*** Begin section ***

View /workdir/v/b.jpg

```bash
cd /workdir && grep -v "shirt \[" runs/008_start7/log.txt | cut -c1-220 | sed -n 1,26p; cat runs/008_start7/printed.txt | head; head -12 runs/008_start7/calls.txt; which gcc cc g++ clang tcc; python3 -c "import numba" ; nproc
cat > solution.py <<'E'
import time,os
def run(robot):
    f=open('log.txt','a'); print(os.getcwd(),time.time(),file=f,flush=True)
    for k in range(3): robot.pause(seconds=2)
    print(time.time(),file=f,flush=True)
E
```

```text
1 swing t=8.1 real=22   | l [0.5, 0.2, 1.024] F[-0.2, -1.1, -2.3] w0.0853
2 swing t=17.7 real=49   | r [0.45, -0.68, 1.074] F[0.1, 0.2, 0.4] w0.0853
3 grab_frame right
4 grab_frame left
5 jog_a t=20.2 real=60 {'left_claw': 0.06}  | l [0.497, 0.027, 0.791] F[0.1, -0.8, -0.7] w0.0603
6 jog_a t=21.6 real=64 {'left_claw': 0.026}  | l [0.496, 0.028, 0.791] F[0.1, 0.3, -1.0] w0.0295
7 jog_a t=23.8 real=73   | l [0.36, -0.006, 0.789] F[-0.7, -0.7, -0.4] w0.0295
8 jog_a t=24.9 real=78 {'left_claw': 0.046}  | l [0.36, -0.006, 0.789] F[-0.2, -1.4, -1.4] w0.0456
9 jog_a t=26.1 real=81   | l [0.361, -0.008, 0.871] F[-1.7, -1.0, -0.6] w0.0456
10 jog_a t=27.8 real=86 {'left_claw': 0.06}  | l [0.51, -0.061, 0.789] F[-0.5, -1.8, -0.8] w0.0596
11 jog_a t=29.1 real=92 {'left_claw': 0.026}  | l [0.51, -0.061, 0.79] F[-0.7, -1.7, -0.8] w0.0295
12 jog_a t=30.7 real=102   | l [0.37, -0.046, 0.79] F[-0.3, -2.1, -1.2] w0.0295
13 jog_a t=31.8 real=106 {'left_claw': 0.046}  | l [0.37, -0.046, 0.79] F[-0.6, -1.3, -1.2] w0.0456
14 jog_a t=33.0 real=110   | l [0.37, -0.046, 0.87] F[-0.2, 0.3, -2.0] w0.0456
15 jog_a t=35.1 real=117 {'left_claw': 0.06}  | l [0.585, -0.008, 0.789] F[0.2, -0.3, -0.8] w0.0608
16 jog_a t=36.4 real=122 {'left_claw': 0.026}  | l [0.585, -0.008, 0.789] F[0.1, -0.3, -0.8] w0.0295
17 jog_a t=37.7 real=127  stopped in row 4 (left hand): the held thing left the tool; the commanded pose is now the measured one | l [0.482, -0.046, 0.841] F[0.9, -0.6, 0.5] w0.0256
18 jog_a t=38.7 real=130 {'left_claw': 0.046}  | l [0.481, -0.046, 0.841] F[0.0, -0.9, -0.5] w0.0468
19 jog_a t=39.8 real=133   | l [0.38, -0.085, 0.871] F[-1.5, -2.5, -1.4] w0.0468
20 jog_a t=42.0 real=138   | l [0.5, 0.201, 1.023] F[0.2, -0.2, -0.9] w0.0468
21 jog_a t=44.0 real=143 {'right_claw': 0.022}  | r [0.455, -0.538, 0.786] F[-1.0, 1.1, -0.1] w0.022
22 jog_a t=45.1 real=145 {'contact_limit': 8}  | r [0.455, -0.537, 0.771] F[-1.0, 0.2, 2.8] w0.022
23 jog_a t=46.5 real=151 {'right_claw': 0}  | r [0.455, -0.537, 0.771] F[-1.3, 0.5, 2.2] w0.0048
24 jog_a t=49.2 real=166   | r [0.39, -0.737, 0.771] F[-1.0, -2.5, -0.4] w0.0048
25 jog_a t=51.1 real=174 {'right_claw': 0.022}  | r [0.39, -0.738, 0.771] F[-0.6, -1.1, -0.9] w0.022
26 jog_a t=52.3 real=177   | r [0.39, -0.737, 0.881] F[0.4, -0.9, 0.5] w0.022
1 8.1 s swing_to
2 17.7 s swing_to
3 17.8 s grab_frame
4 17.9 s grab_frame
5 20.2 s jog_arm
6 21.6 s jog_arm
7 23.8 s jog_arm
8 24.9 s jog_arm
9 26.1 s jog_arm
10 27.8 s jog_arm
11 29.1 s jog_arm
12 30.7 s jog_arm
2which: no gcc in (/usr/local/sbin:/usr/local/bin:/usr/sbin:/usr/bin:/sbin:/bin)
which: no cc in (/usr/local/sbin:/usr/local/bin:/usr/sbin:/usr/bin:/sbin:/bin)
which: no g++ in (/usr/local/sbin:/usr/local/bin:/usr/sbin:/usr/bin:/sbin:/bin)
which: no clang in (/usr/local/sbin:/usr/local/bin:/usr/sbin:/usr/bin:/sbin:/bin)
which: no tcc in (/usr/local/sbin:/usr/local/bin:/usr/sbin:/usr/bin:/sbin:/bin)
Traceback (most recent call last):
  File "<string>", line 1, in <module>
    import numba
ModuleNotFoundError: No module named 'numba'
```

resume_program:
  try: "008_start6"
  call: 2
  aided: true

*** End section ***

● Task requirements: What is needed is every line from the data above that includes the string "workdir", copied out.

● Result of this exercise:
View /workdir/v/b.jpg
cd /workdir && grep -v "shirt \[" runs/008_start7/log.txt | cut -c1-220 | sed -n 1,26p; cat runs/008_start7/printed.txt | head; head -12 runs/008_start7/calls.txt; which gcc cc g++ clang tcc; python3 -c "import numba" ; nproc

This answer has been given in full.